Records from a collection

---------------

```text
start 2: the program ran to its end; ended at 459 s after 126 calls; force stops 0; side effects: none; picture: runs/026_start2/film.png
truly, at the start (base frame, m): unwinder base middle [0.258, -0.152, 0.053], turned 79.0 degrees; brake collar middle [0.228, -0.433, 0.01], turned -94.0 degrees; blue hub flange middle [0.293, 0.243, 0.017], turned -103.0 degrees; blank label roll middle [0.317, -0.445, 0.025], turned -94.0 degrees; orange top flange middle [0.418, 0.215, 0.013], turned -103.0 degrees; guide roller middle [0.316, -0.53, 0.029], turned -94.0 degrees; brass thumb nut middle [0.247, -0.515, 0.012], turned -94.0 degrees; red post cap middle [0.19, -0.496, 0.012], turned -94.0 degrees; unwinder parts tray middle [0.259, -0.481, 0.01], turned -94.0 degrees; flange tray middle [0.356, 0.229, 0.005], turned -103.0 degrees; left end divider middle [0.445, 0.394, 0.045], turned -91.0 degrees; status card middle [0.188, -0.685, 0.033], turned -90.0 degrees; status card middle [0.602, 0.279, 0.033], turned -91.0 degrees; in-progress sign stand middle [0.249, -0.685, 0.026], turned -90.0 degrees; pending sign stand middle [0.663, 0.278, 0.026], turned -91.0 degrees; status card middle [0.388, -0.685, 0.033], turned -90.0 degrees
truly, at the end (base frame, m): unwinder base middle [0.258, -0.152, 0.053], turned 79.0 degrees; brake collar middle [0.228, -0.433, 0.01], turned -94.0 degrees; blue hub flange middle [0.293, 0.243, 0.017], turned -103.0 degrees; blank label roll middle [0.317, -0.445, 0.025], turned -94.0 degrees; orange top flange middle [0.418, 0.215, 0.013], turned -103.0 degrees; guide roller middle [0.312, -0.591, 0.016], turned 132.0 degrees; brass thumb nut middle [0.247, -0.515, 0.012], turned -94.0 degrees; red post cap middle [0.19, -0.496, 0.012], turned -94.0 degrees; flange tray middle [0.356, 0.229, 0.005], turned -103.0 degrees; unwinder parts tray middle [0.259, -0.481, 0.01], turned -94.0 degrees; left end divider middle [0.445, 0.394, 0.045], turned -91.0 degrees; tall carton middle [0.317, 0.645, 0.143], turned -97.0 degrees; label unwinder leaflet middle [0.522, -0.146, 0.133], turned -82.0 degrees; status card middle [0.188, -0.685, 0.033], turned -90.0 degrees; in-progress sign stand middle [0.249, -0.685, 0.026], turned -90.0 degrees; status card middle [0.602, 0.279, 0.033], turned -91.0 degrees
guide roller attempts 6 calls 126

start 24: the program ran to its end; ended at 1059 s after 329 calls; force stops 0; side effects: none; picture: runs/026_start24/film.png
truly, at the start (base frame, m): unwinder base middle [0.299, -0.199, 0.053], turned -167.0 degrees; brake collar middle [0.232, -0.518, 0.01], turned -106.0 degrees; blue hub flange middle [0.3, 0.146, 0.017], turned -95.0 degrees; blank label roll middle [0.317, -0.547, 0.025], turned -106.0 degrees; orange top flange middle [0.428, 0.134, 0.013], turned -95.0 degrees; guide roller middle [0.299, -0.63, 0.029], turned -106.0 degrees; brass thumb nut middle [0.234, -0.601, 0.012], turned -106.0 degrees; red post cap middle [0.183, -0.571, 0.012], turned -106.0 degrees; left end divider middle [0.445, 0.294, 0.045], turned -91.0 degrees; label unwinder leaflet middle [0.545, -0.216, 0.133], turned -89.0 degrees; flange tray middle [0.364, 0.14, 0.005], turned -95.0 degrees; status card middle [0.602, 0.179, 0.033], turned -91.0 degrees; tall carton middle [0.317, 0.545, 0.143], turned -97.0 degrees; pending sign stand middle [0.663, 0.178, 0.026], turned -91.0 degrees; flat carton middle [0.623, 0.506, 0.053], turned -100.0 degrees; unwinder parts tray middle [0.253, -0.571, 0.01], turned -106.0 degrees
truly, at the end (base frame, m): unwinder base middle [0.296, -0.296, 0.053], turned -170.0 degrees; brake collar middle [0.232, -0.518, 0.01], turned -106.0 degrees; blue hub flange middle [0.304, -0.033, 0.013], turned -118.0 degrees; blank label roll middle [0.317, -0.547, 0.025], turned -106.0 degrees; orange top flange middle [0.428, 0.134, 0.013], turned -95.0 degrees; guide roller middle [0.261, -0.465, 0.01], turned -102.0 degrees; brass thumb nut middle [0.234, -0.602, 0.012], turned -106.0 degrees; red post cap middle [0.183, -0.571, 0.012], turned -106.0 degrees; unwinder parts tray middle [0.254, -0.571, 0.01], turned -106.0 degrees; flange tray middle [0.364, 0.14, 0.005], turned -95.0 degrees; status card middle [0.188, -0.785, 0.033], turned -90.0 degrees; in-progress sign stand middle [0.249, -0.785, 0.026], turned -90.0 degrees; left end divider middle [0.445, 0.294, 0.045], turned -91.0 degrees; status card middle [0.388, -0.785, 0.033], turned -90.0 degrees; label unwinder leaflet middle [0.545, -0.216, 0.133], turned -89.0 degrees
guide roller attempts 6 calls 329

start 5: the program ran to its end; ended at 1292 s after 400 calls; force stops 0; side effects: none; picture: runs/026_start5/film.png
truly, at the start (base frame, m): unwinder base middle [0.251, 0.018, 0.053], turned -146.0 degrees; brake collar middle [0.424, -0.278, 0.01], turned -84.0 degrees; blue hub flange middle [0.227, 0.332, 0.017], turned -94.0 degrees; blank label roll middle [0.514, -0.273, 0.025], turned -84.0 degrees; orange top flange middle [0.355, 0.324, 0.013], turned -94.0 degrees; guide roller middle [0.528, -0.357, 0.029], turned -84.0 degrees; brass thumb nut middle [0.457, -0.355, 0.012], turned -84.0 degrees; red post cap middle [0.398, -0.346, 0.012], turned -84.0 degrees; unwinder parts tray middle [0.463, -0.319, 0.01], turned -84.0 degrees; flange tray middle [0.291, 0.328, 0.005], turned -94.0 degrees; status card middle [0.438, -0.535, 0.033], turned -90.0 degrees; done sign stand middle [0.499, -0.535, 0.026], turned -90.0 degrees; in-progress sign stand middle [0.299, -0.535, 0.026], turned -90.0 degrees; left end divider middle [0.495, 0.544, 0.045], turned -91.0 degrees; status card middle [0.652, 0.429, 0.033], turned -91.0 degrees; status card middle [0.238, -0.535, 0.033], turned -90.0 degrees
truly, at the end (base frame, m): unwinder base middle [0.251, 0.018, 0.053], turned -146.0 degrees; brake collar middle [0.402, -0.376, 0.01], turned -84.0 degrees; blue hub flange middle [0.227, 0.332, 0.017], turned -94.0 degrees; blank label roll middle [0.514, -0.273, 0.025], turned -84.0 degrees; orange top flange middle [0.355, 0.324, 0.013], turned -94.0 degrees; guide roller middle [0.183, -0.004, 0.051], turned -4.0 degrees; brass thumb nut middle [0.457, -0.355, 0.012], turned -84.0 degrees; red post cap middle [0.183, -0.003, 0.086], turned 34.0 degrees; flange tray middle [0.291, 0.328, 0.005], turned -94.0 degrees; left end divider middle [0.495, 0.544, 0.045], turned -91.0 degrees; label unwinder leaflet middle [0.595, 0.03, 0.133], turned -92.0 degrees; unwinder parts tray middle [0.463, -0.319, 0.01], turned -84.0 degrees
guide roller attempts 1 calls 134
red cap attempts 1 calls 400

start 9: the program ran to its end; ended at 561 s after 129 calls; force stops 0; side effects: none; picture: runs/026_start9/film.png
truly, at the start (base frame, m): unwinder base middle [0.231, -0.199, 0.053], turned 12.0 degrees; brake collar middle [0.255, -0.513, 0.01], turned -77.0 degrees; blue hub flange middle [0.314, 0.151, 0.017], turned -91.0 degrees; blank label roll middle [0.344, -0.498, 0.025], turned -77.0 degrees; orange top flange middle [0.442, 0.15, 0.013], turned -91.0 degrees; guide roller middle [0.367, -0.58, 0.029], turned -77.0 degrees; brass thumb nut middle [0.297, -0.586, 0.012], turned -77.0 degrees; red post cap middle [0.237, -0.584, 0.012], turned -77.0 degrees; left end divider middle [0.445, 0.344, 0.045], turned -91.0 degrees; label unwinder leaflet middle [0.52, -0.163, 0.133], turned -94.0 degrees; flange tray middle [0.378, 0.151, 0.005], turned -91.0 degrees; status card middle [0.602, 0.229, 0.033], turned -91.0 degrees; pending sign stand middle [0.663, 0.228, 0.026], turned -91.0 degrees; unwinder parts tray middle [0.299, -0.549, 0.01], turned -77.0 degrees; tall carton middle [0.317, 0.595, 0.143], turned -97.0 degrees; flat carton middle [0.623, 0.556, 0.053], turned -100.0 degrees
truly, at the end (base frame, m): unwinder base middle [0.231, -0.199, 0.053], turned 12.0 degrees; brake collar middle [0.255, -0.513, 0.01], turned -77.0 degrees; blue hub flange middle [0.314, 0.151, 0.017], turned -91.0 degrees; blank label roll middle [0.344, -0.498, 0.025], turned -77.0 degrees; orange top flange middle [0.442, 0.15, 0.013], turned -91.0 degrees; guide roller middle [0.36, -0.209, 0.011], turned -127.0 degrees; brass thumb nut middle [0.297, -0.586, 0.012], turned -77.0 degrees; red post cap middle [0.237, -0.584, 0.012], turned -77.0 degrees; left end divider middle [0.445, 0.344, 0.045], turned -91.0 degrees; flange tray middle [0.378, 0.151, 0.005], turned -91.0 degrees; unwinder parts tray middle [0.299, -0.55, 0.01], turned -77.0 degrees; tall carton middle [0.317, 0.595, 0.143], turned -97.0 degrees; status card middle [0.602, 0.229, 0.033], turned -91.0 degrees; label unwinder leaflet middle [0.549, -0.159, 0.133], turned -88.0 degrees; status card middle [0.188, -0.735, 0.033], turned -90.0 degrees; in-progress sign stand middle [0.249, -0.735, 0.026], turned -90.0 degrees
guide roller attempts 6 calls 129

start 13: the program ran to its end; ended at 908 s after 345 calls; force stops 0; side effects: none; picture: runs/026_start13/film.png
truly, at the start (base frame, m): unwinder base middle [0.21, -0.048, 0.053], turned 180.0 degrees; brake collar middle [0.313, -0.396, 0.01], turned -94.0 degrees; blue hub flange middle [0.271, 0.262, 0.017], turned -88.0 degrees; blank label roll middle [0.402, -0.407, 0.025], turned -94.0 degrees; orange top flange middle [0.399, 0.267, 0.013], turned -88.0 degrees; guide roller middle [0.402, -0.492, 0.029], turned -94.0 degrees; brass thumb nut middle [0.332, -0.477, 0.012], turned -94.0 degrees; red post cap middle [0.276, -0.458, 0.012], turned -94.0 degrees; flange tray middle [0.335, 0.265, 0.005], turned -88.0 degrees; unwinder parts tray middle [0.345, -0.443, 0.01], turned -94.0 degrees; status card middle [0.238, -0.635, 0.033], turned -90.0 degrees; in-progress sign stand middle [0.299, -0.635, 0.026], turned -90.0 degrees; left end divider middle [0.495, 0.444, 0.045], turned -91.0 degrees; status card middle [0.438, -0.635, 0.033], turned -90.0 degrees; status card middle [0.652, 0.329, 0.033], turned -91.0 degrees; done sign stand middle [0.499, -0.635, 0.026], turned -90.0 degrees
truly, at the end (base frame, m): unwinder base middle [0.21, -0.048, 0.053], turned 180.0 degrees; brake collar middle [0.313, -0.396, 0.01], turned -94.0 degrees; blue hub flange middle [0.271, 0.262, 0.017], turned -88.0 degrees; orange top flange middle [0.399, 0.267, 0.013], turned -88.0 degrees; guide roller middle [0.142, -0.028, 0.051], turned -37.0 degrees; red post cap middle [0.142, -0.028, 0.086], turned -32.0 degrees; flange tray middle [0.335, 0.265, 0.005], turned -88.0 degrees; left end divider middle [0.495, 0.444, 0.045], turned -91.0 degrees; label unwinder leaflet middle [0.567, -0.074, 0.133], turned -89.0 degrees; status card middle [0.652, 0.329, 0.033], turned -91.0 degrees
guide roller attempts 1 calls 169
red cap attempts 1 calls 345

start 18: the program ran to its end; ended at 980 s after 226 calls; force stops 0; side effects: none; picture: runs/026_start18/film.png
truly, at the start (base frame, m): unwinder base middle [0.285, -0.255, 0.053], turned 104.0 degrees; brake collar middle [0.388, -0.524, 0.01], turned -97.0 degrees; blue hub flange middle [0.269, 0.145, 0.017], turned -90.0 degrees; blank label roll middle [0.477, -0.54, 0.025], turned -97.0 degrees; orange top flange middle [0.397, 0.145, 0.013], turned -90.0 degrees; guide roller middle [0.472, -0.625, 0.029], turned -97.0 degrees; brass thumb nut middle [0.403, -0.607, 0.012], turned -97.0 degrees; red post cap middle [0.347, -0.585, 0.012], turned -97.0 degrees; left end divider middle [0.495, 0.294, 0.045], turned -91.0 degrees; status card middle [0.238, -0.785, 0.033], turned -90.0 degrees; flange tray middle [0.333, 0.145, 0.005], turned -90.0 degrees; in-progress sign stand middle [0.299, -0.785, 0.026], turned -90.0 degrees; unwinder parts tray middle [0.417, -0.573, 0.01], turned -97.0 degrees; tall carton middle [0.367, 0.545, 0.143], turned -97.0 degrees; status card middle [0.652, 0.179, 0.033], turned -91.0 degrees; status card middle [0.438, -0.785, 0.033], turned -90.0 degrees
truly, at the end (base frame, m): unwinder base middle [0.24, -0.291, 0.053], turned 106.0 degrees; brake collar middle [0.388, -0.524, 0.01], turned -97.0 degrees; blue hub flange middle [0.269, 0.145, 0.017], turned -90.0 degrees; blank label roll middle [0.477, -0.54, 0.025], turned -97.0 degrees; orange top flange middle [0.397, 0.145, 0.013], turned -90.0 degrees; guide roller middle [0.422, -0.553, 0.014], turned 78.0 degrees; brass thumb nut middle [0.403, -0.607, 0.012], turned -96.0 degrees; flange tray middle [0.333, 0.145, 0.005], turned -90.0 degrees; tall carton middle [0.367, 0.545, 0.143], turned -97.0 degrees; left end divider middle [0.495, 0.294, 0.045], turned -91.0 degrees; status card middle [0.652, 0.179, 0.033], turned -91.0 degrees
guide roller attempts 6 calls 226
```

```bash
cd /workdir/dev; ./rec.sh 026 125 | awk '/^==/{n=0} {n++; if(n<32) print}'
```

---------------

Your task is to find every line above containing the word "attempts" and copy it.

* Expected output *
guide roller attempts 6 calls 126
guide roller attempts 6 calls 329
guide roller attempts 1 calls 134
red cap attempts 1 calls 400
guide roller attempts 6 calls 129
guide roller attempts 1 calls 169
red cap attempts 1 calls 345
guide roller attempts 6 calls 226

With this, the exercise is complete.